AI-assisted Sensing & Control for Gravitational Wave Observatories

Gravitational wave detectors like Advanced LIGO have detected hundreds of astrophysical black hole merger events. Pushing the sensitivity of these instruments to capture fainter signals from the earlier universe crucially depends on how well we can improve the sensing and control aspects of these interferometric devices. GW observatories often strive to find the proper balance between maintaining a stable operating point, a critical factor in ensuring optimal sensitivity for extended periods, and continuously upgrading various subsystems that will help expand their astrophysical reach. There is a trade-off between observation time and time allocated for upgrades. The inherent complexities associated with the cross-coupled nature of these opto-mechanical experiments and the non-stationary nature of the ambient environment often make these tasks daunting.
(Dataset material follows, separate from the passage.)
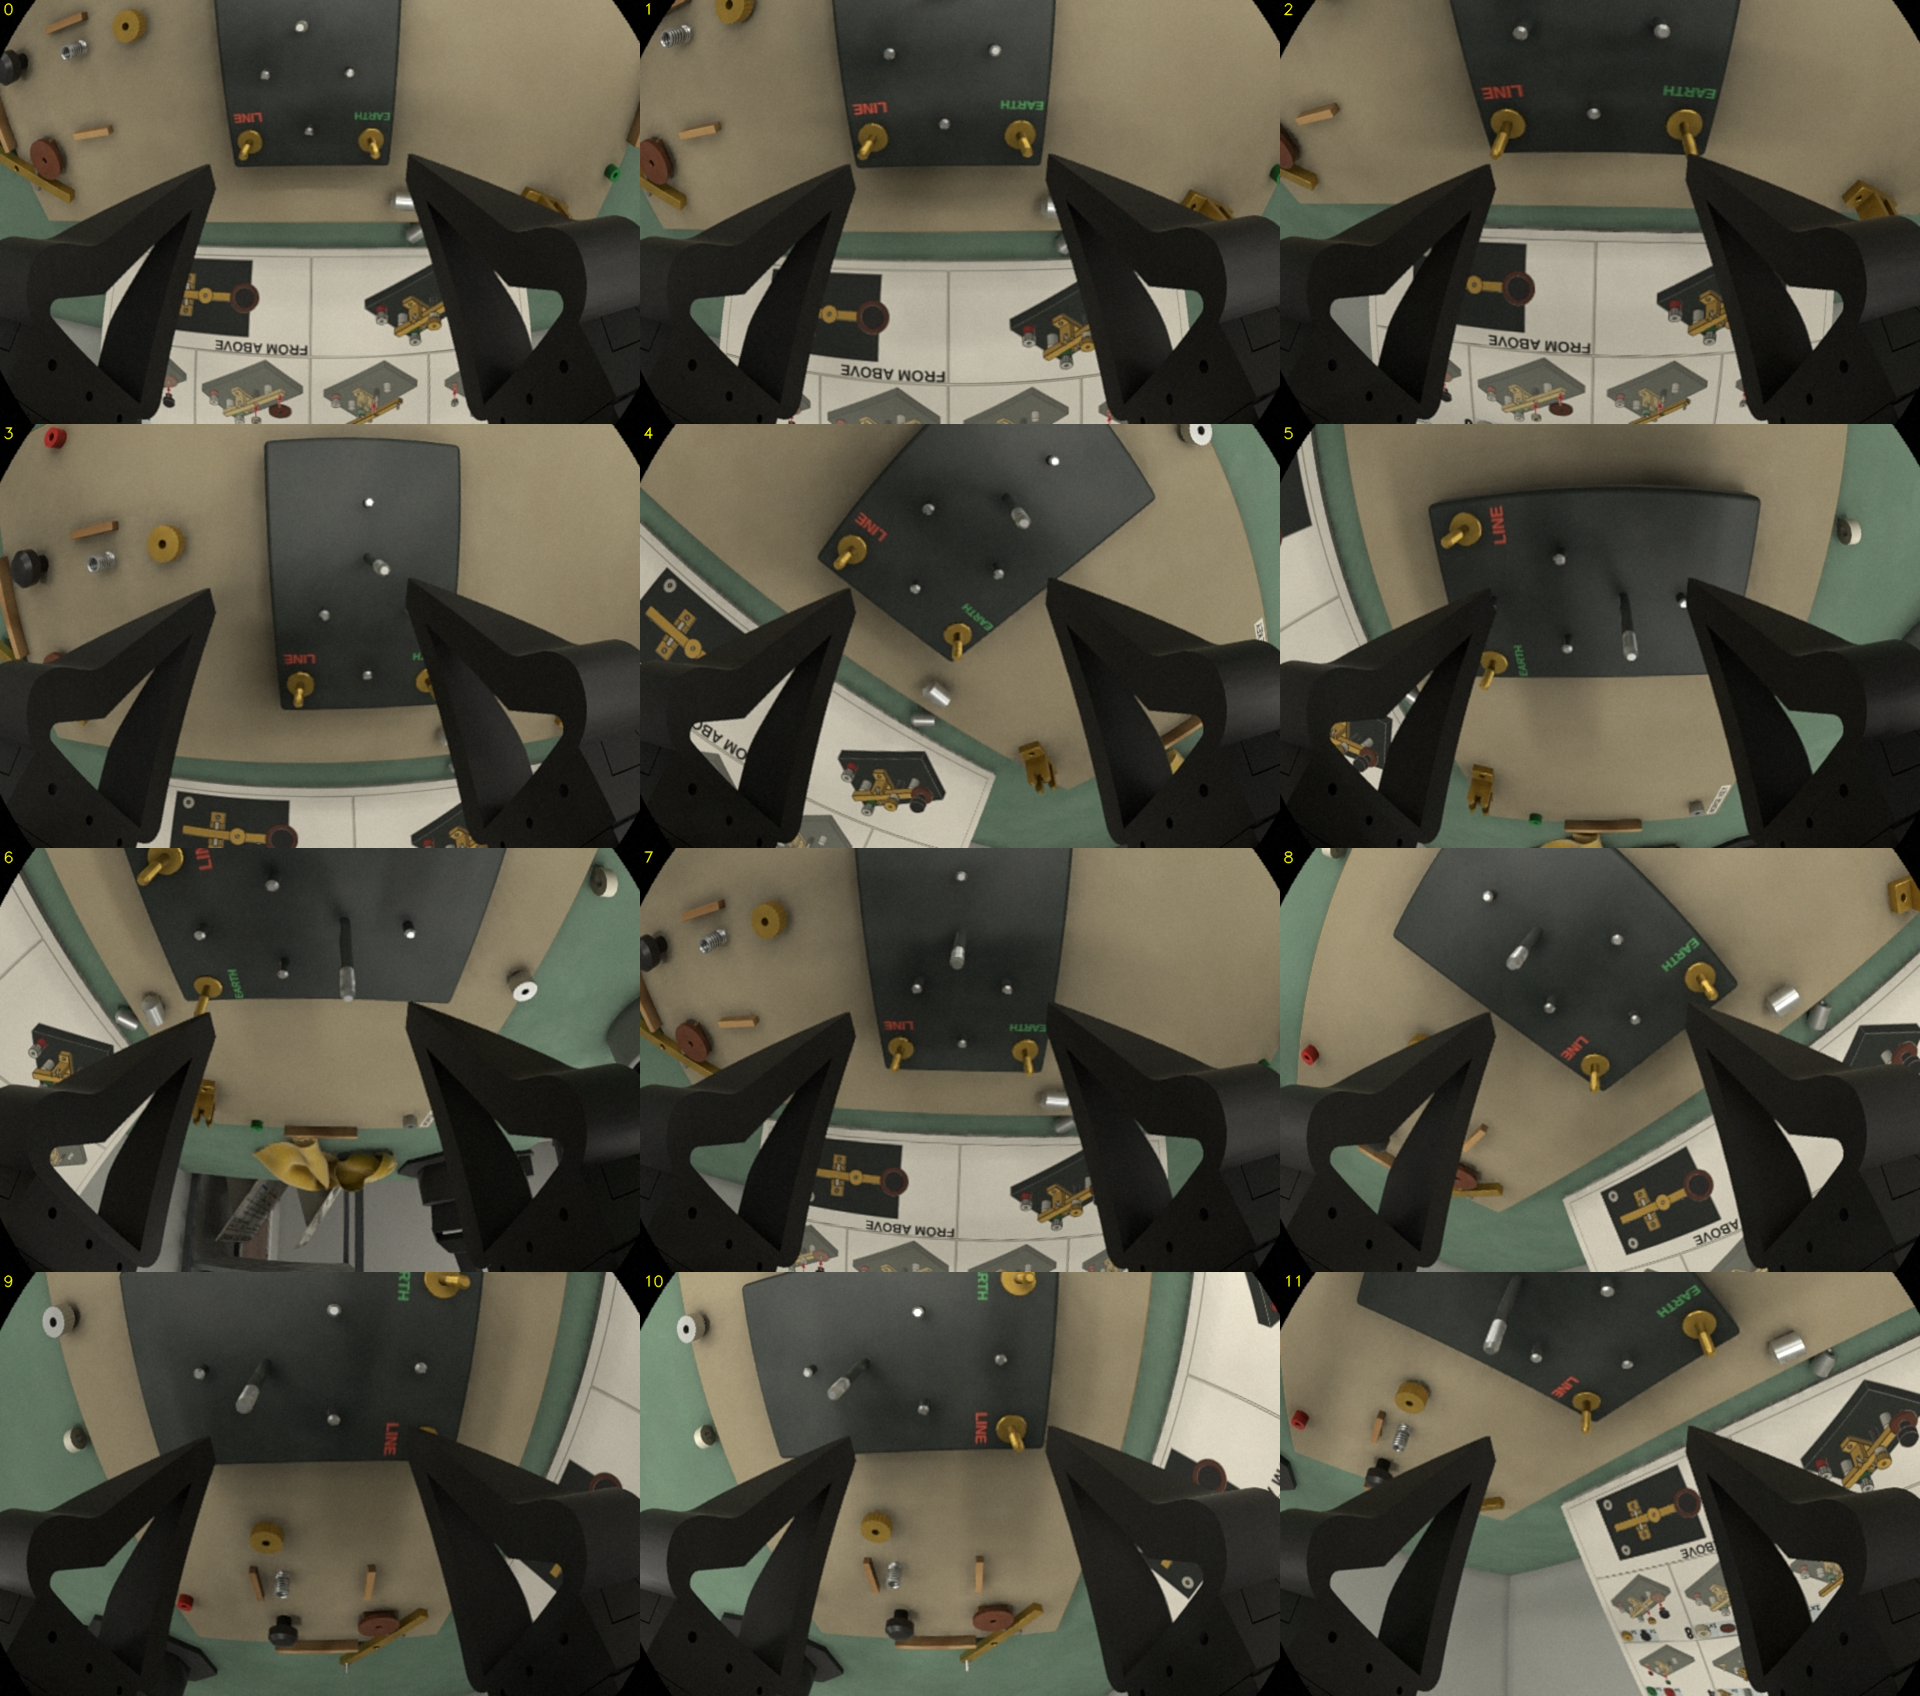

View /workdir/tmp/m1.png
In this talk, I will discuss the potential of using deep neural systems for improved sensing and control at these observatories. Leveraging physics-informed deep reinforcement learning and model-based design can help improve learning efficiency while adhering to safety constraints, which is critical for real-world systems. I will discuss the potential of embedded machine learning for low-latency decision-making and highlight recent successes in deploying deep reinforcement learning-based systems in large-scale physics experiments. Finally, I will mention the challenges encountered while deploying neural systems in complex optical systems and why tackling these issues and building intelligent systems with adaptive capabilities will be crucial for next-generation GW detectors like Cosmic Explorer and the Einstein Telescope.